Food photography has gained popularity in recent years with the rise of Instagram. If you search #foodphotography or #onthetable, you’ll see an eclectic mix of styled food shots that could easily belong in your favourite cookbook. Many of my Toronto friends are food stylists, food bloggers/writers and professional food photographers, however, unbeknownst to most – many of their photos are taken with a humble iPhone.
The key to taking good food photos isn’t the quality of your lens, it’s all about positioning and lighting. Here are my super straightforward tips to getting a top notch photo without much fuss!
Dine during the daytime
Is your reservation at 9PM in the middle of winter? Don’t expect to get a great food photo without natural light. That brings me to my next point…
Sit near the window
When I make restaurant bookings, I always request to be seated near a window. You’ll want natural light streaming in, but be wary of weird shadows on super sunny days! If you find yourself seated in the back corner, don’t bother. And never use flash!
Wait until everything comes out
I find this increasingly hard in Christchurch where I only know a handful of food Instagrammers and typically eat out with friends and Nick. If you look back to some of my Toronto shots – you’ll see that we’ve waited patiently until everyone’s meal has been served before whipping out our phones. Also, the more meals, the better. You want to showcase the best of what the restaurant has to offer.
Sure, you might get a few stares or weird looks, but my friend, Isabelle (food stylist extraordinaire) says it best: “I just stare right back.
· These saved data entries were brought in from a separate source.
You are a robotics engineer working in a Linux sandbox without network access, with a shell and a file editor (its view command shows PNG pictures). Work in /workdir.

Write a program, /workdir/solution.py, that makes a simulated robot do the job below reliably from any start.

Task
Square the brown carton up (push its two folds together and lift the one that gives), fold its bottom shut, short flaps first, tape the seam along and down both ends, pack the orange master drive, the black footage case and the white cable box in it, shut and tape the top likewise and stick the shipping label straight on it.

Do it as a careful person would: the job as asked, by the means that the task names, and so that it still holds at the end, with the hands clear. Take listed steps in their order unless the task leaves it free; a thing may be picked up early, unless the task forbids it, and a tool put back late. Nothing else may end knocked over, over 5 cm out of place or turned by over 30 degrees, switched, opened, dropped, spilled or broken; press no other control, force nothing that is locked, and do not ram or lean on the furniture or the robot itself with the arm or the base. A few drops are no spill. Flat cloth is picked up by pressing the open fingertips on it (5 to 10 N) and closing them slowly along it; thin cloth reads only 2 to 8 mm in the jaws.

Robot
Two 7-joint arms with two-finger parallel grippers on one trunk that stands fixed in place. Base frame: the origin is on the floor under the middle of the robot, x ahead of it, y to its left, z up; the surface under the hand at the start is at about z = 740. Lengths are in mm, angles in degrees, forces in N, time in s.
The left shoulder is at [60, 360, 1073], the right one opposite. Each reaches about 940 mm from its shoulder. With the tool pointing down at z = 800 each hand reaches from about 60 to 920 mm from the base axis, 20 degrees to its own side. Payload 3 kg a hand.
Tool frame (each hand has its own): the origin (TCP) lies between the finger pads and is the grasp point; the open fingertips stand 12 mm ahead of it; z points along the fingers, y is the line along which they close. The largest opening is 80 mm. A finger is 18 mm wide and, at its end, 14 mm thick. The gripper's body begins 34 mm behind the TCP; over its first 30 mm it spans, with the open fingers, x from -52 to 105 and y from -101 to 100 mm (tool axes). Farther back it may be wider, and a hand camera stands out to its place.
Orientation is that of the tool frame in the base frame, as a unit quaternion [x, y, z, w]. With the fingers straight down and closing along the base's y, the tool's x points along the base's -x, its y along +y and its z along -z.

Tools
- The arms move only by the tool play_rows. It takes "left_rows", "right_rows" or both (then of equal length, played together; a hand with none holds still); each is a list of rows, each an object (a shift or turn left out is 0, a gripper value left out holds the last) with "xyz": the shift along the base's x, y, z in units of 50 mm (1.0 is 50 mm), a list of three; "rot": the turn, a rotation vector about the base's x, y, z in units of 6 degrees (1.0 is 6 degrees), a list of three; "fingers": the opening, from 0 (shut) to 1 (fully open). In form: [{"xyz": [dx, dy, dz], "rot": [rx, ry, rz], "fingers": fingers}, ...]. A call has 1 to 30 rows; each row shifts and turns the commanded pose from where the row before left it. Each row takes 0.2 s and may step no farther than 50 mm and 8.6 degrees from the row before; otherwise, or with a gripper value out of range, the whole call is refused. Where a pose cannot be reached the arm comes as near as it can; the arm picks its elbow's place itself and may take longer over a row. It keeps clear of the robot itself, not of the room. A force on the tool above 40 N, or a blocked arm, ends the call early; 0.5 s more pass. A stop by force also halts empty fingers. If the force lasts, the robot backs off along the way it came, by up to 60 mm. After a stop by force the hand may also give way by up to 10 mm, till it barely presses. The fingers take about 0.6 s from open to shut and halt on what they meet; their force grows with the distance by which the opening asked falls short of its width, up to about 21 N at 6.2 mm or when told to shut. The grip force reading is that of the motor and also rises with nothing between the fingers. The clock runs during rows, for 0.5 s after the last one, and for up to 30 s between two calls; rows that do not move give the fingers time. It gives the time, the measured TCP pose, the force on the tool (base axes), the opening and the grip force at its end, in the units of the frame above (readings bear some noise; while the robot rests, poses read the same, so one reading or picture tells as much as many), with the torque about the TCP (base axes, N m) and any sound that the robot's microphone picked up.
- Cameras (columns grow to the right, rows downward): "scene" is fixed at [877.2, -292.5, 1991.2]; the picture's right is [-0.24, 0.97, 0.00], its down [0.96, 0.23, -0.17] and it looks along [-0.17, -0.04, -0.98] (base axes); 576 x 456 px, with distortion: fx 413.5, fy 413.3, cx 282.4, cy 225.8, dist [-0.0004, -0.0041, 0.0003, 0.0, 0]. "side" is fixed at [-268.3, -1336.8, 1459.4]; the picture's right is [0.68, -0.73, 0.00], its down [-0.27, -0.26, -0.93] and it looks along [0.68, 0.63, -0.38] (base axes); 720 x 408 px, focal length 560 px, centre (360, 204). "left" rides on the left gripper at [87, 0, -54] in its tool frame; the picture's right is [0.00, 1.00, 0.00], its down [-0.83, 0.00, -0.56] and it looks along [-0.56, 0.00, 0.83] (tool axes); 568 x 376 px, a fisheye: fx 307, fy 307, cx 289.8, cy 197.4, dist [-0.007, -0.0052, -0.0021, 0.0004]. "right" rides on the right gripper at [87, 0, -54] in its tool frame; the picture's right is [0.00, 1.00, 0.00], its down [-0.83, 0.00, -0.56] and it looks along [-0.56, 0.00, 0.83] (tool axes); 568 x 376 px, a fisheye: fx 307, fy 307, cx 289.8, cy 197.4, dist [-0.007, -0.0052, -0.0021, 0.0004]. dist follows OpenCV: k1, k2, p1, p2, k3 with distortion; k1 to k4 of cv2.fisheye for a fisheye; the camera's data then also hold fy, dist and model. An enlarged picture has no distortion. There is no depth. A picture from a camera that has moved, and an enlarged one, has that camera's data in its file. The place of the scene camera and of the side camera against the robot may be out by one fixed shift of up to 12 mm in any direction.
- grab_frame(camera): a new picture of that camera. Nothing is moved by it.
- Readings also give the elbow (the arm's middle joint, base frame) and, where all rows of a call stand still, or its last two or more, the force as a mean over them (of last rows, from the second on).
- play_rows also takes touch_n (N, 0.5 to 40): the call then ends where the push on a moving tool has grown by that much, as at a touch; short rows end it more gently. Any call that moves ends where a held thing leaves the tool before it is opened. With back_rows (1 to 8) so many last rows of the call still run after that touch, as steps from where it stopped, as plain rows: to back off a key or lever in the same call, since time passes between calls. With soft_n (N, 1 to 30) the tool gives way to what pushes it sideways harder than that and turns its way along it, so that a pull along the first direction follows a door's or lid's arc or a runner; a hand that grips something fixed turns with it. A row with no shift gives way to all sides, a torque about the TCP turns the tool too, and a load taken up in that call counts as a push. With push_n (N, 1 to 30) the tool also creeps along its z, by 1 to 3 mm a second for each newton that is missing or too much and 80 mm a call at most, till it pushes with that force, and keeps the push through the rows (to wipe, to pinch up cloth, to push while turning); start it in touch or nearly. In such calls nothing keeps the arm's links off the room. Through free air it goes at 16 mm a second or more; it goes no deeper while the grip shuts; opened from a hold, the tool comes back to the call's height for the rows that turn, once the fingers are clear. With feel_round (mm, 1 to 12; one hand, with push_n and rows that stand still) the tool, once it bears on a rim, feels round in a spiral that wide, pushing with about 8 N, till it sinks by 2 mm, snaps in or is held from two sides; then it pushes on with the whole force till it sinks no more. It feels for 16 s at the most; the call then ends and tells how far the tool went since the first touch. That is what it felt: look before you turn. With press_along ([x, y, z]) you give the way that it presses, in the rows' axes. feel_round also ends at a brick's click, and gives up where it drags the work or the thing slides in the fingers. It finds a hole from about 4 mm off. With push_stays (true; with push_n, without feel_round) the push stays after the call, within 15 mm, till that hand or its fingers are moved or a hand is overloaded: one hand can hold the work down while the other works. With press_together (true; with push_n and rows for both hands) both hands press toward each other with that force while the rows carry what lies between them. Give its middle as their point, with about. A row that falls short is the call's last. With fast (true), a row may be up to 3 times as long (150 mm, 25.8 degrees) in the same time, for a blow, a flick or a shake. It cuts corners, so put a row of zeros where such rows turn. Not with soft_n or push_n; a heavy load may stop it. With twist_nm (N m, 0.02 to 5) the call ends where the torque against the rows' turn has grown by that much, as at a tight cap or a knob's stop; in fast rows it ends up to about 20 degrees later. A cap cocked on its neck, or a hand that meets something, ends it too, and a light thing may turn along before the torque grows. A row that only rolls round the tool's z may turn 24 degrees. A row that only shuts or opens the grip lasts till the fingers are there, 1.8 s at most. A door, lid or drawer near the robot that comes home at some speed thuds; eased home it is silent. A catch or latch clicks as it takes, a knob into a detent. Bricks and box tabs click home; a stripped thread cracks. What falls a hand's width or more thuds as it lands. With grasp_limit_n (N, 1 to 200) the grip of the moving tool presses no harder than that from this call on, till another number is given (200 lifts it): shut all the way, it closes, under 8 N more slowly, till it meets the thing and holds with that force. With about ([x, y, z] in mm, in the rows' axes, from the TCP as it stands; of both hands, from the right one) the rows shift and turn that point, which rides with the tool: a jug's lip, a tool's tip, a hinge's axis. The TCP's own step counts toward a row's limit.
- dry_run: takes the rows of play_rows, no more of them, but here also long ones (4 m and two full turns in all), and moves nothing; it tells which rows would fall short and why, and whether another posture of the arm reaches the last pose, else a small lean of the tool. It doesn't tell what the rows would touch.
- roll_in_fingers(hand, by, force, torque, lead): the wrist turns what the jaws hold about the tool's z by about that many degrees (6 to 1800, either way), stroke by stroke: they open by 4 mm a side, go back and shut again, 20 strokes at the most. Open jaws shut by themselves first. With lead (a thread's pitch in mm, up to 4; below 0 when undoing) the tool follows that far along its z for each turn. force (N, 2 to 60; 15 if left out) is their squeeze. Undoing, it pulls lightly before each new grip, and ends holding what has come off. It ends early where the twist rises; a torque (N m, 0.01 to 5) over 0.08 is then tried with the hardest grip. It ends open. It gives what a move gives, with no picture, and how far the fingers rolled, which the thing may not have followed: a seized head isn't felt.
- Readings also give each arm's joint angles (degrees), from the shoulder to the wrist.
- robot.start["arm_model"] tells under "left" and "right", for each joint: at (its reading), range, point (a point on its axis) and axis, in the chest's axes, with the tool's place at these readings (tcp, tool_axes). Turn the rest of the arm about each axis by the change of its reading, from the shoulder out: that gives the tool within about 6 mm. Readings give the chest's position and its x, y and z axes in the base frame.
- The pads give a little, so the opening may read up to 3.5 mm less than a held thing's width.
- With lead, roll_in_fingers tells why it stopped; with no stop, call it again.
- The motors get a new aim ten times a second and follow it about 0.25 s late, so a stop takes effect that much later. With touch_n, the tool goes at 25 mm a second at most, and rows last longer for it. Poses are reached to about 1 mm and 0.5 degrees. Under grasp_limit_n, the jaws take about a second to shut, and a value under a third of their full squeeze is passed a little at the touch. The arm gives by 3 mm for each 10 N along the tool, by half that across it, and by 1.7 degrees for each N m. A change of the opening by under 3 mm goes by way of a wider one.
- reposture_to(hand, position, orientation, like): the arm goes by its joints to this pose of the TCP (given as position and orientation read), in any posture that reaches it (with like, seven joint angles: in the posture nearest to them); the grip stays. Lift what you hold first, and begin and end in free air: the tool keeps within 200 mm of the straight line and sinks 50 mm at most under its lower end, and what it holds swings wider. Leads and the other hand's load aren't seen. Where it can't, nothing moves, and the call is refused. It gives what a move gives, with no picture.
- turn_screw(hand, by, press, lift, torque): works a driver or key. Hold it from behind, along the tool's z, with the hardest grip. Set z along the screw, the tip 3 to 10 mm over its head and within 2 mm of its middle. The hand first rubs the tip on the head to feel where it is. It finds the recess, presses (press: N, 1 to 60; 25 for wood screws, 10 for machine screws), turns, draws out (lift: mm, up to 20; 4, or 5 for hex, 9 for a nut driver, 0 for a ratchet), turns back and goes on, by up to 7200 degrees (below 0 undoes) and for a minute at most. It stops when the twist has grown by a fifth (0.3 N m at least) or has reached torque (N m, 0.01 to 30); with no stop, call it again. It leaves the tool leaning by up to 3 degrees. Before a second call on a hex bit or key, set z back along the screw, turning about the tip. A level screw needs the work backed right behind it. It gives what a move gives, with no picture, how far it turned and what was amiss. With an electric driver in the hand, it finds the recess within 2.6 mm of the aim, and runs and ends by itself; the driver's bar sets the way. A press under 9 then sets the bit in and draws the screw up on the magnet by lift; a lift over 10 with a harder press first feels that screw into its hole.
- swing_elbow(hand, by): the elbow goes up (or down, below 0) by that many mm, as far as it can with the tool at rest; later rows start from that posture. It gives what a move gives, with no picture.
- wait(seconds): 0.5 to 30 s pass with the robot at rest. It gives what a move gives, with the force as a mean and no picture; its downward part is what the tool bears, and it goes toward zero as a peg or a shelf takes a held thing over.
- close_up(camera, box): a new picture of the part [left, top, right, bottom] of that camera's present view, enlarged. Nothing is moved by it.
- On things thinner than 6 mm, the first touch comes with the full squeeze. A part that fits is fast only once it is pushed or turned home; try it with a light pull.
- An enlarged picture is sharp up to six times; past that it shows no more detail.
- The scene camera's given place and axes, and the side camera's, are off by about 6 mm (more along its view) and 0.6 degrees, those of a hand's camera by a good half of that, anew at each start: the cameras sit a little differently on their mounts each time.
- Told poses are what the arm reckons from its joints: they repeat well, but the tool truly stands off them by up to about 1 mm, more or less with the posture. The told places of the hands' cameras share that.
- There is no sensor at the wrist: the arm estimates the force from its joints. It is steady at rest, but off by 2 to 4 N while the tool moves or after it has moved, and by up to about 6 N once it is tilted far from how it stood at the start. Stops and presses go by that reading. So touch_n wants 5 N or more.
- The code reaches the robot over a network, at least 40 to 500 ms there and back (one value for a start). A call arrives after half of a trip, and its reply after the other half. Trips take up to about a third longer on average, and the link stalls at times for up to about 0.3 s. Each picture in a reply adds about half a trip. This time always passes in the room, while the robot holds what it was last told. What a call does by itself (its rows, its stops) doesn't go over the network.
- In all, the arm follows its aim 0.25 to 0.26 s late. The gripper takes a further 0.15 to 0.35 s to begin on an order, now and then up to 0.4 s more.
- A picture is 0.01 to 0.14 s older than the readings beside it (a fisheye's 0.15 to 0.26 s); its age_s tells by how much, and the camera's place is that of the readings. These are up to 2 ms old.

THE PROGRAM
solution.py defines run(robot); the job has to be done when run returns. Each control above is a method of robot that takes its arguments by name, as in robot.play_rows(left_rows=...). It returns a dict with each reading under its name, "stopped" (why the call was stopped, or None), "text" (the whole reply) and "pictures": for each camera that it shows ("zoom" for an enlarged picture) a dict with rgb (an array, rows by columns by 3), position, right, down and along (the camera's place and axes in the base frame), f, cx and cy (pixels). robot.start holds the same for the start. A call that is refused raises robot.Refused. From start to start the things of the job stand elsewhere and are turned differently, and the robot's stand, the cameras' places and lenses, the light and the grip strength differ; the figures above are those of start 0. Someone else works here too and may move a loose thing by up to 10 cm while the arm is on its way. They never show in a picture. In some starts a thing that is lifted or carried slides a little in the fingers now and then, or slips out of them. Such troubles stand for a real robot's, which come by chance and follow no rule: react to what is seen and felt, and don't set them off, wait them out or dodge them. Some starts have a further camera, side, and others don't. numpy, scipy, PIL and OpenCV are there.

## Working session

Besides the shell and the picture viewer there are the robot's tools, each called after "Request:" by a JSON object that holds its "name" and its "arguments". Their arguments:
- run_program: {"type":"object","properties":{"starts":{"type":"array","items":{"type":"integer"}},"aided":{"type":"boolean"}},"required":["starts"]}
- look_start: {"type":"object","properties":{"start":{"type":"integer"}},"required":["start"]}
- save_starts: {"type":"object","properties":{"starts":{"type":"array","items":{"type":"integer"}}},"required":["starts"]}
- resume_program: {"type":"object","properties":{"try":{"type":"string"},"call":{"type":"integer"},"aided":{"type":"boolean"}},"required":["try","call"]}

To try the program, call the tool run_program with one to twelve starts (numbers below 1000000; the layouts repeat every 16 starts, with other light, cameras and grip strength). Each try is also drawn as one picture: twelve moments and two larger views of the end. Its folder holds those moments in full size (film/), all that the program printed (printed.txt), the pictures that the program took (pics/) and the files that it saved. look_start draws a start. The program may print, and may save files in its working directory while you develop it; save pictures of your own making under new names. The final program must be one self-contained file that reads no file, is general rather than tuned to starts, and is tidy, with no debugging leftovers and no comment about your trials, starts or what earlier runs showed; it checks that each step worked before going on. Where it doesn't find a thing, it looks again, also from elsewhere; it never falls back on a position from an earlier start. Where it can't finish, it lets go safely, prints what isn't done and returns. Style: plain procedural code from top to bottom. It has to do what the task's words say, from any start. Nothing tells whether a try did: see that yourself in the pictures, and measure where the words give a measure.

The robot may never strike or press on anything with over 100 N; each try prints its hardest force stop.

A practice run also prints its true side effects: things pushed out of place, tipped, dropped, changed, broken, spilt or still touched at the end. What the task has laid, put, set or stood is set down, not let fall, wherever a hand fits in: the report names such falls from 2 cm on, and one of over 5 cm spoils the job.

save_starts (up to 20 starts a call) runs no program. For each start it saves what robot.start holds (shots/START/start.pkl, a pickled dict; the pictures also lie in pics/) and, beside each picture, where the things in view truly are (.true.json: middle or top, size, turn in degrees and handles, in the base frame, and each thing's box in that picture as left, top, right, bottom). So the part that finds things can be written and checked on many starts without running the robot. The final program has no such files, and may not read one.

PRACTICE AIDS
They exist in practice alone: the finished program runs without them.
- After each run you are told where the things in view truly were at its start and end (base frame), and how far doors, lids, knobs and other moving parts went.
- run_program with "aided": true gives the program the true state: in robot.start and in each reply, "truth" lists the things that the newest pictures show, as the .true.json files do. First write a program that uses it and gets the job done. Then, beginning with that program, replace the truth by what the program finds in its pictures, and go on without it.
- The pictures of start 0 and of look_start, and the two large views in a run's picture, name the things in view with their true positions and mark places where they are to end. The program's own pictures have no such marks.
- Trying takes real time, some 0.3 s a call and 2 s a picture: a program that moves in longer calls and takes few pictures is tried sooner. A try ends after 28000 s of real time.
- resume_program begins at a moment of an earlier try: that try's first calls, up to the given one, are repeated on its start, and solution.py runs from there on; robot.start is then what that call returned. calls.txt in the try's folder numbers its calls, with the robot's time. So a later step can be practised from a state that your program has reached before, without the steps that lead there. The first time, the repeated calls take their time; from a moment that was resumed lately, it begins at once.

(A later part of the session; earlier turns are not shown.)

The people who look at me funny for styling and photographing my food are the same people who are liking and marvelling at my content on Instagram,” which is definitely true in her case!
Don’t be afraid to move things around…
The best food photos, in my opinion, are carefully styled. Just like a chef artfully arranges the food on the plate, urging you to first eat with your eyes, so should the plates. Experiment with moving plates around, adding or removing cutlery and glasses, and add a hand to humanise the photo.
Showcase unique elements of the restaurant
While many of my food photos showcase just that, the food, I also try to tie in interesting elements of the café or restaurant I’m shooting. Whether it’s a tiled floor or a beautiful bar, capture café interiors are often as beautiful as the food itself!
Are you into food photography? Tell me, what are your tips?